Re: If we do get Afghanistan, what shall we do with it?

From: Mike Lorrey (mlorrey@datamann.com)
Date: Sun Nov 25 2001 - 12:13:45 MST


CurtAdams@aol.com wrote:
>
> In a message dated 11/22/01 2:16:53 AM, ml@gondwanaland.com writes:
>
> >On Wed, Nov 21, 2001 at 09:10:40AM -0800, Lee Daniel Crocker wrote:
> >> Sure, we've done some wrong things, but nothing even
> >> remotely close to unthinkable horrors of Pearl Harbor or WTC.
> >
> >I don't know, I've thought about Pearl Harbor, WTC and far more
> >horrific events a fair bit.
> >
> >The US carried out terrorist acts against American Indians for
> >well over a century. I'm sure that a number of these, considered
> >individually, were remotely close to WTC, perhaps even worse.
>
> You needn't stretch to find worse US parallels. Dresden, Hiroshima,
> and Nagasaki were all straight-up terrorist acts - trying to force
> action onto governments/societies by killing civilians in areas of
> minimal military importance.

Quite. However, a proper examination of the Dresden incident,
specifically, will show that the US only bombed the rail yards. It was
the British who had firebombed the whole city the night before with HE
then incindiaries, and they did so because they wanted to "beat us to
it". While the US has some blame, the overwhelming blame belongs
specifically to european sources.

>
> (What the US did to the Amerinds was horrible and frequently
> genocidal. I consider it a stretch because it was so long ago,
> and because few Americans would attempt to justify it today.)
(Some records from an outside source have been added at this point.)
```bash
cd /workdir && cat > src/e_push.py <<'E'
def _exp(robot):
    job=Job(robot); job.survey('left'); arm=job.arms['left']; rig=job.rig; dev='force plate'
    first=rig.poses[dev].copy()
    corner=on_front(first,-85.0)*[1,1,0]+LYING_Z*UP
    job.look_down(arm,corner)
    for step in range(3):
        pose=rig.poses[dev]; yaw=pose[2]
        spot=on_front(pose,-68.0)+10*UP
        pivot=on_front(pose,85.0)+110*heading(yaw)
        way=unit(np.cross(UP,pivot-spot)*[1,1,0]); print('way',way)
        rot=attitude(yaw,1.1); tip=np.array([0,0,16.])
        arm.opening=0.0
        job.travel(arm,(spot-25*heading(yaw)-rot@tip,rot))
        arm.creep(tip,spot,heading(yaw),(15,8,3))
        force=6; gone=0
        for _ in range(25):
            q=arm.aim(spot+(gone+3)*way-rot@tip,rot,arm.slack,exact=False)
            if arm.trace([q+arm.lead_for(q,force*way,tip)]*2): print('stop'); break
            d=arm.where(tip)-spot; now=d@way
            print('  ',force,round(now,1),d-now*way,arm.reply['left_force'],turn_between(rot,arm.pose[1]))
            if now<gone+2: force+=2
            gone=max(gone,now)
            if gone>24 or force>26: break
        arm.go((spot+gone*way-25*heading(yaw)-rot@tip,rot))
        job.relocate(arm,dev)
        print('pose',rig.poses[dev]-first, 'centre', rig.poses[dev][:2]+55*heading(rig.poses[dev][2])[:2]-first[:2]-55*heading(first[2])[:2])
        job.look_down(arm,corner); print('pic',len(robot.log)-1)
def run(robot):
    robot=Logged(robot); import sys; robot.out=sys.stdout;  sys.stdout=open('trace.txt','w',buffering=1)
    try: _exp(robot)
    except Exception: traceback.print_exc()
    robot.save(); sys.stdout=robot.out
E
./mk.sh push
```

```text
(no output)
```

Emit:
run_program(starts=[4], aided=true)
Similar to my clarification above, 75% of the deaths of amerinds from
disease occured prior to the British arrival, and 90% occured prior to
the establishment of the US government. Wholly 100% occured prior to the
acceptance of the germ theory of disease in western heath science.

Furthermore, I don't regard Hiroshima or Nagasaki to be primarily
terrorist acts. By late in the war, both the German and Japanese
governments had so thoroughly mobilized and armed their societies in
preparation for invasion of their home territories that the only people
there that could be considered 'non-combatants' under the Geneva
Conventions were those in POW camps and patients in hospitals.

Under the Geneva Conventions, when a combatant hides behind
non-combatants or in non-combatant facilities, those then become
combatant targets as well, legally.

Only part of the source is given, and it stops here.